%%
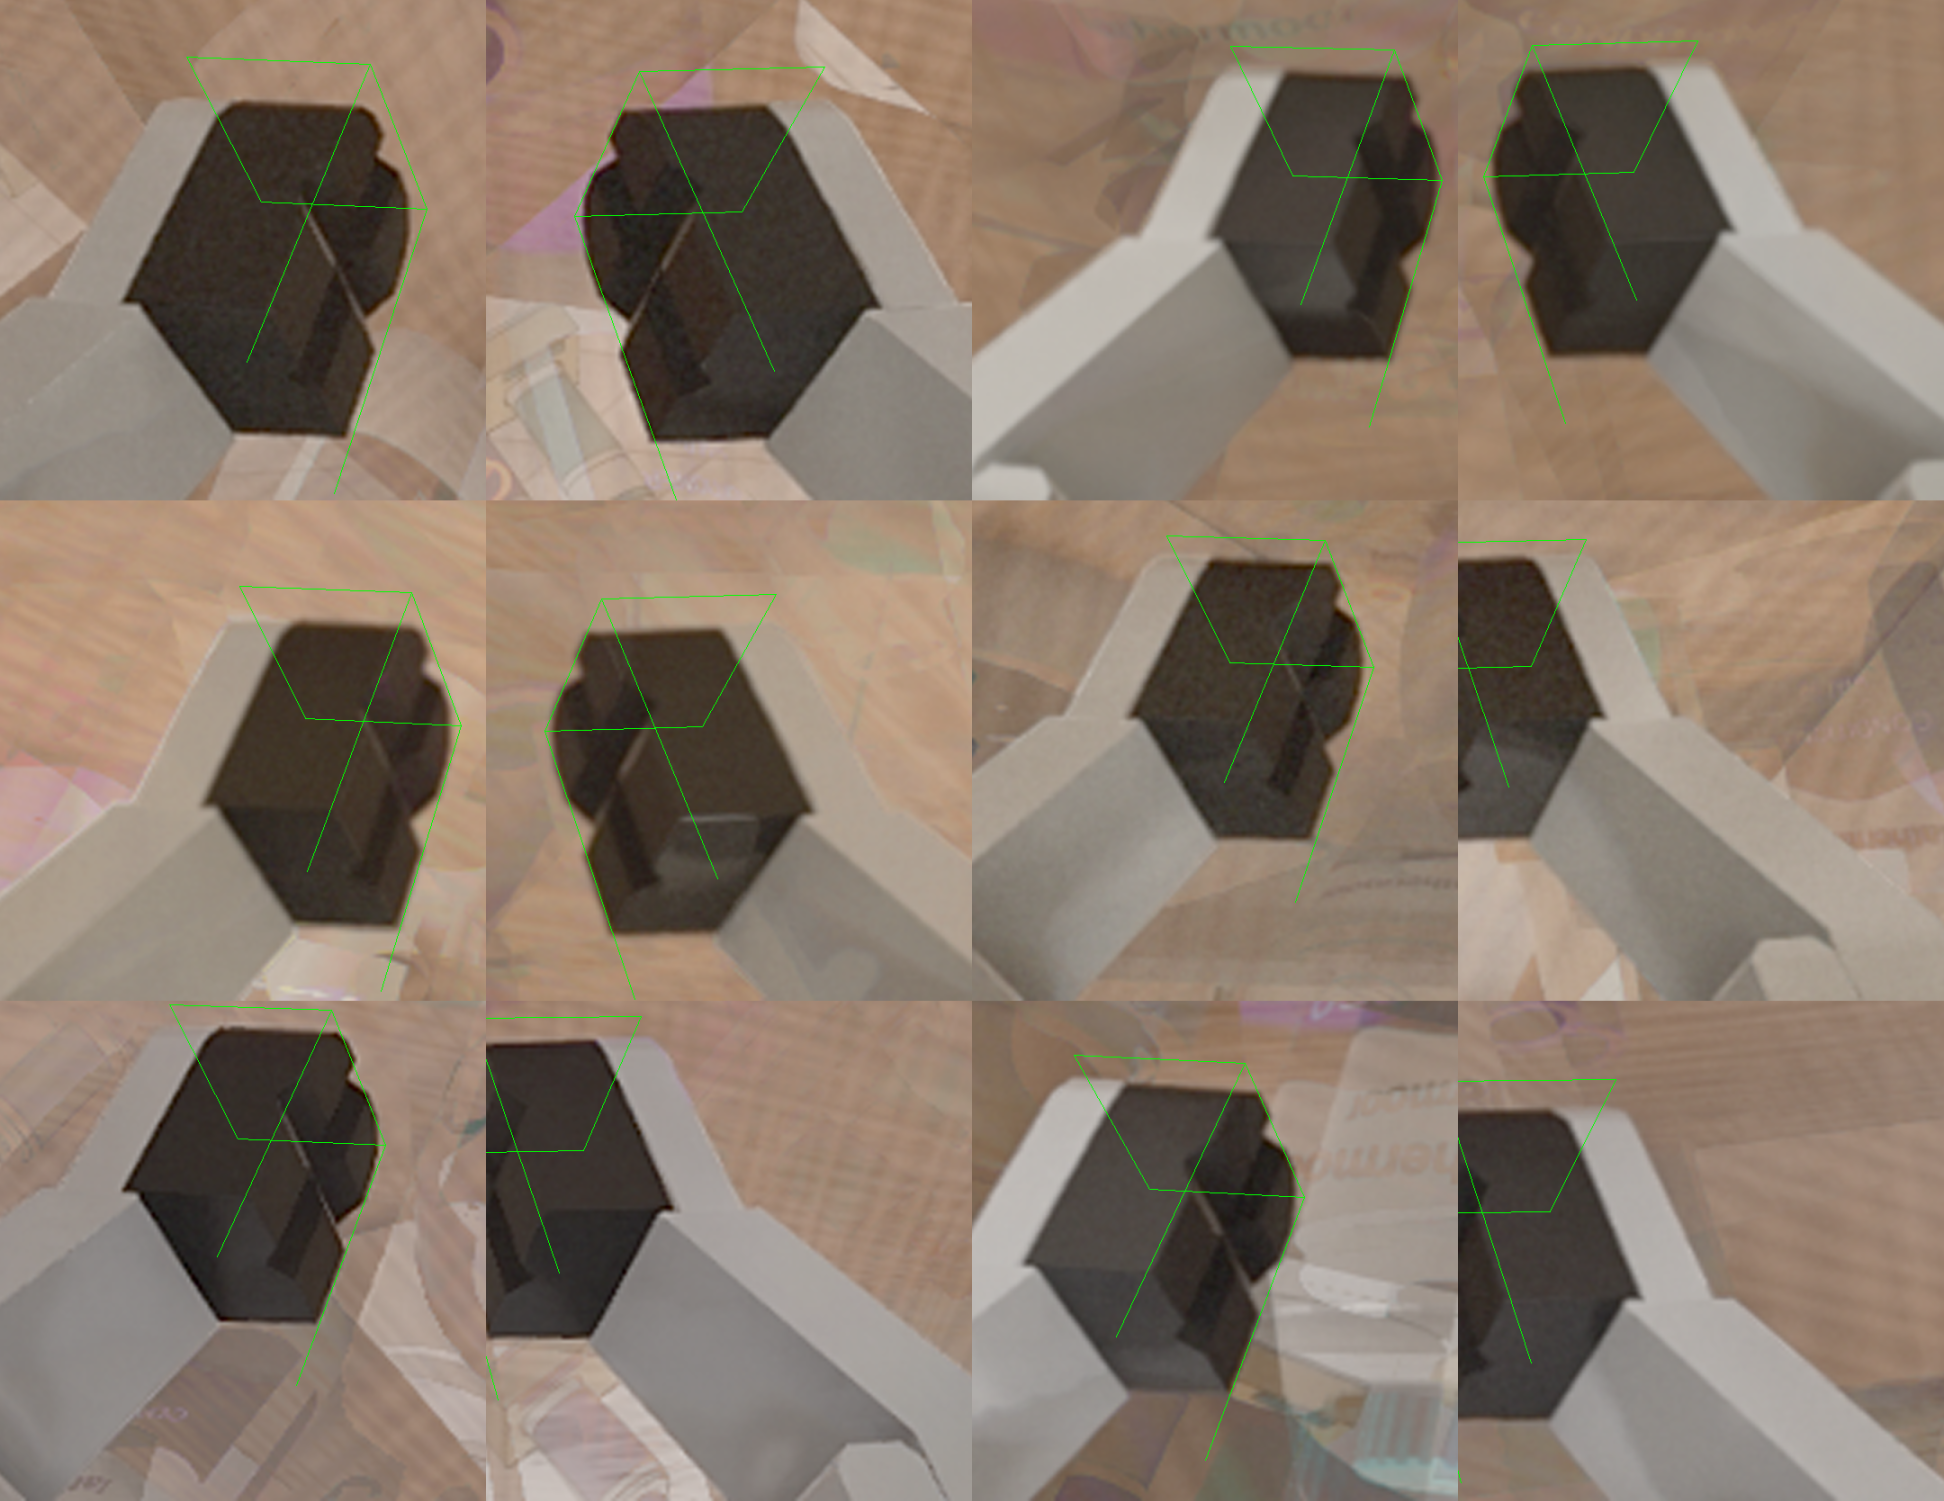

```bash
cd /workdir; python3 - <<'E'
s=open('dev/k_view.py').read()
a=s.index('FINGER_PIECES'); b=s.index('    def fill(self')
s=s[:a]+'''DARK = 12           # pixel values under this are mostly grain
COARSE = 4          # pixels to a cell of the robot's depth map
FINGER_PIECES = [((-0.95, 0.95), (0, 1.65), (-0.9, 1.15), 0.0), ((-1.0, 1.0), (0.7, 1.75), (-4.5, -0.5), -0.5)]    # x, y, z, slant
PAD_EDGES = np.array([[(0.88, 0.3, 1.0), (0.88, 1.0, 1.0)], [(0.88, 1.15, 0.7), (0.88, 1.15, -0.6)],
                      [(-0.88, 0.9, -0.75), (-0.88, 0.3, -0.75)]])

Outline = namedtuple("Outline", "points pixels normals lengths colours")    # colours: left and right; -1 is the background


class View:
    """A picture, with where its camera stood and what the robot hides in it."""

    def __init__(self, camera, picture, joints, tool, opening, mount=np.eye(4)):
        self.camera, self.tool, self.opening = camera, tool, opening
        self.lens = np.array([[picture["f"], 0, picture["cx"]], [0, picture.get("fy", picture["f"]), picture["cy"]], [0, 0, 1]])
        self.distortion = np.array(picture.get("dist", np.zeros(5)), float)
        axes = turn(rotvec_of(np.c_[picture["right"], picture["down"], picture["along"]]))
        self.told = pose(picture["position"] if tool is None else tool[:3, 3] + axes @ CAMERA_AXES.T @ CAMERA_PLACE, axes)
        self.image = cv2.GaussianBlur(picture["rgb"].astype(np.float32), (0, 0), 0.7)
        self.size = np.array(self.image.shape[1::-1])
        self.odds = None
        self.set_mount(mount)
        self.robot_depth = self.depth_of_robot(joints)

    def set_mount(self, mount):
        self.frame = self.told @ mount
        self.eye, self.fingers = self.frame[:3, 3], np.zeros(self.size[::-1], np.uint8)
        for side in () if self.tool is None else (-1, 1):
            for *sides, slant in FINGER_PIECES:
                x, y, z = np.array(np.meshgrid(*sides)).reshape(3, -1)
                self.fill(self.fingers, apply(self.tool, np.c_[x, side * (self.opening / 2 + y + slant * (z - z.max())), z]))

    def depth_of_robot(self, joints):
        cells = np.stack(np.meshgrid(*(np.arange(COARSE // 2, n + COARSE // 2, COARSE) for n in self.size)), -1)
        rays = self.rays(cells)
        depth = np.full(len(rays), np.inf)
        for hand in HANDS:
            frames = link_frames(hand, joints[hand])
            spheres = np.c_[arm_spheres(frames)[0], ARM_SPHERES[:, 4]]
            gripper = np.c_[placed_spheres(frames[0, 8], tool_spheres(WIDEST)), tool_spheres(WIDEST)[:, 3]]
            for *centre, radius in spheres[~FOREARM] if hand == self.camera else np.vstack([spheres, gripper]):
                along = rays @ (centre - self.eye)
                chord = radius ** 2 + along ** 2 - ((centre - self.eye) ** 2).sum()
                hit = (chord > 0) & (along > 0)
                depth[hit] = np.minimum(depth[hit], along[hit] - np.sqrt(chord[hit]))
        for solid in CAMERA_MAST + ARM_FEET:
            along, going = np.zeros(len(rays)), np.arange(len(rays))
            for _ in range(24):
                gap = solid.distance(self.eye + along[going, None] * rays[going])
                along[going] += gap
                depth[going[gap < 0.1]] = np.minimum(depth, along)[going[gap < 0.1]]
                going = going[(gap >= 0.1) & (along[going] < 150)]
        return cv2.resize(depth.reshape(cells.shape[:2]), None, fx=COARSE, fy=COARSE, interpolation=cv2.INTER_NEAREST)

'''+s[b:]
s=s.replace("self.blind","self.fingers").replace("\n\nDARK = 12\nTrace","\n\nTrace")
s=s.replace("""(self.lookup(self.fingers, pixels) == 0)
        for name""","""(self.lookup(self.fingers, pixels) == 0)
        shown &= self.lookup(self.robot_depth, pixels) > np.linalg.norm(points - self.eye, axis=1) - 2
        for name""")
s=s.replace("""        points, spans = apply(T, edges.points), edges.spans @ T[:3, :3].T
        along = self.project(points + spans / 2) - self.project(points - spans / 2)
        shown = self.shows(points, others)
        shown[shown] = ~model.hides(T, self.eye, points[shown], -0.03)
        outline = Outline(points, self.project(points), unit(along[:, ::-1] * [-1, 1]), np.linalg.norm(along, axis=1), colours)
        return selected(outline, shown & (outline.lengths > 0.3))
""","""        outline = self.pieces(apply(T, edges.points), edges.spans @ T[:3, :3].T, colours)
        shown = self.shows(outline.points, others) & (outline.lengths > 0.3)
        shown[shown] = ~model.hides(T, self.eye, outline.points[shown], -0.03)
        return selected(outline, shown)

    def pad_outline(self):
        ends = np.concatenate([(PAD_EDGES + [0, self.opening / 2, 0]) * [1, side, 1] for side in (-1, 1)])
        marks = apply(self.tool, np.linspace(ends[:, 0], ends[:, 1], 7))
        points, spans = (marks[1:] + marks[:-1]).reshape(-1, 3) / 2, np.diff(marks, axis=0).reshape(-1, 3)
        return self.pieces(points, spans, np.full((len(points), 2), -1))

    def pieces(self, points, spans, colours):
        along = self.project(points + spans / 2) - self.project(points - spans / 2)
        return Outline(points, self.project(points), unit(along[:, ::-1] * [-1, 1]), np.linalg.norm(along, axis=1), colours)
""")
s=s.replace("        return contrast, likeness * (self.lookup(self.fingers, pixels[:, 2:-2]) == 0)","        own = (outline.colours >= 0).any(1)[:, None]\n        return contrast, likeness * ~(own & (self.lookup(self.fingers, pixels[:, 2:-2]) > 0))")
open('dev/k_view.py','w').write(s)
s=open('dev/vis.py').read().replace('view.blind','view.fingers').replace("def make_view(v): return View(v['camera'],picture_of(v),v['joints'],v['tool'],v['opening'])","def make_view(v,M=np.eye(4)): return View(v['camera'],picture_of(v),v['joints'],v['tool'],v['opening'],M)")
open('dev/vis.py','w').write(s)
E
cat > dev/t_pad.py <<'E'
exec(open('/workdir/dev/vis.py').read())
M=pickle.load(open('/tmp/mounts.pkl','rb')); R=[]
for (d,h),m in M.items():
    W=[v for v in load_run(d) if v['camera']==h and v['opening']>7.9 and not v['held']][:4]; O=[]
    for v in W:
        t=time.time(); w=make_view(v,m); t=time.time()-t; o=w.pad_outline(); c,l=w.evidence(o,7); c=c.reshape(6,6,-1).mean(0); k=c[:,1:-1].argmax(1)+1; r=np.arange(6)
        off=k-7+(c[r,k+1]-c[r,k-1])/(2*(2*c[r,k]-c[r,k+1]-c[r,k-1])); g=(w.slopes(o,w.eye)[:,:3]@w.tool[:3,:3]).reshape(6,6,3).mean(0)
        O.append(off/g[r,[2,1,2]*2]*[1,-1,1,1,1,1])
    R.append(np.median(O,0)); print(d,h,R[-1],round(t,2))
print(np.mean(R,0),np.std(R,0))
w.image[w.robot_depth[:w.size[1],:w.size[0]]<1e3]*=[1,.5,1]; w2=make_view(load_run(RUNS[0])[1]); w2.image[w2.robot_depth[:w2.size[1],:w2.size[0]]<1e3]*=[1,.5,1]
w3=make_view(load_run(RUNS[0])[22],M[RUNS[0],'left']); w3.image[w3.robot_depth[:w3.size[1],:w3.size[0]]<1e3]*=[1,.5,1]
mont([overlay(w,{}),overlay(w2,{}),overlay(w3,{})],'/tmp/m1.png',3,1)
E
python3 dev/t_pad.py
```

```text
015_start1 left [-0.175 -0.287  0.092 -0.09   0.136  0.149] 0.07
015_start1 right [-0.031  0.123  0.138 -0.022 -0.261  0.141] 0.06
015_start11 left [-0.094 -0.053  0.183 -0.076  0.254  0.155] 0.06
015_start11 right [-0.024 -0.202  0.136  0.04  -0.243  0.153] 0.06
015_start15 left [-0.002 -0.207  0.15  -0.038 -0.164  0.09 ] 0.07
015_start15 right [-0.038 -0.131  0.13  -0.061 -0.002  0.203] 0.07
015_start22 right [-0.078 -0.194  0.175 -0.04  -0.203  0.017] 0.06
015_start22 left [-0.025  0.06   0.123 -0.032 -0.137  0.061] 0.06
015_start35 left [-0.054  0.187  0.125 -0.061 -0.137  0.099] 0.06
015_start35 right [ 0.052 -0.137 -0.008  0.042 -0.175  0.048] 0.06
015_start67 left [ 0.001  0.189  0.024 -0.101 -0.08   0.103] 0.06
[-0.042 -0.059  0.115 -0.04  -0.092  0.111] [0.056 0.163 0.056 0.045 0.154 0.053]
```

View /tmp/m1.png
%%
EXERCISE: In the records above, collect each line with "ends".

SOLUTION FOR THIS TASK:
        ends = np.concatenate([(PAD_EDGES + [0, self.opening / 2, 0]) * [1, side, 1] for side in (-1, 1)])
        marks = apply(self.tool, np.linspace(ends[:, 0], ends[:, 1], 7))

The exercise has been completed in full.